The trip back was initially uneventful until we got back to England. It was 10pm by this time. We were due back at school by midnight and some of us had been up since 2 am. Our buss was stopped by customs officials, as per usual, and my teacher took out my passport and the passport of one other student. His was fine. Mine was not. My teacher motioned towards me and I got off the bus.

In my rush to get my passport to my teacher, I had picked up the wrong one. My passport had been renewed recently and that one had my Schengen visa in and my right to remain in the UK stamped on it. My previous passport didn’t have that. Prior to getting my passport renewed I had to travel either with my father or his passport, as he had the residency permit with my name, his name and my brother’s name on. I had grabbed the old passport. In this passport there was an expired Schengen visa and no sign that I was actually allowed to stay in the UK. My teacher and I were taken into the main waiting room. It looked a little like an airport waiting room. It was empty. Then the questions started.

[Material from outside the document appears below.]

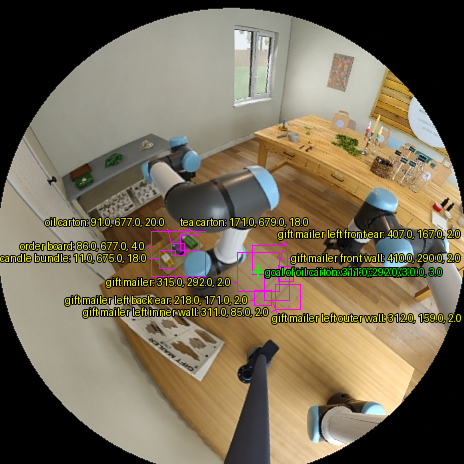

“Why are your parents here?”
“We emigrated in 1995, my mother is British, my father South African”
“Why is your father here?”
“He wanted to move over to England for years and we moved as soon as we could”
“How long have your parents been married?”
“16 years”
“How long were they married before they emigrated?”
“Well, like I said, we emigrated in 1995, and they’ve been married 16 years, so…” (luckily they didn’t leave me to do the maths and realised they were married before I was born and long before we left South Africa).

They had taken my parents phone number. I honestly thought that someone was calling my parents to let them know what had happened. I explained I took the wrong passport. My teacher explained that I had been at the school for 3 years. I was questioned for half an hour. My school bus was kept waiting for half an hour. I felt like an idiot for delaying everyone. I was terrified I’d caused trouble for my teacher and my family. Behind all of this I was incredibly worried that they might keep me detained until my parents could get there, that I was going to be left behind by my school that I might not be able to get home for a while. My teacher remained calm, and, while I was calm on the outside, she talked to me to reassure me that everything would be fine. After the interrogation they came up to me, handed my teacher my passport and told me I could go. There was no explanation, no telling me why everything was ok, we were just left.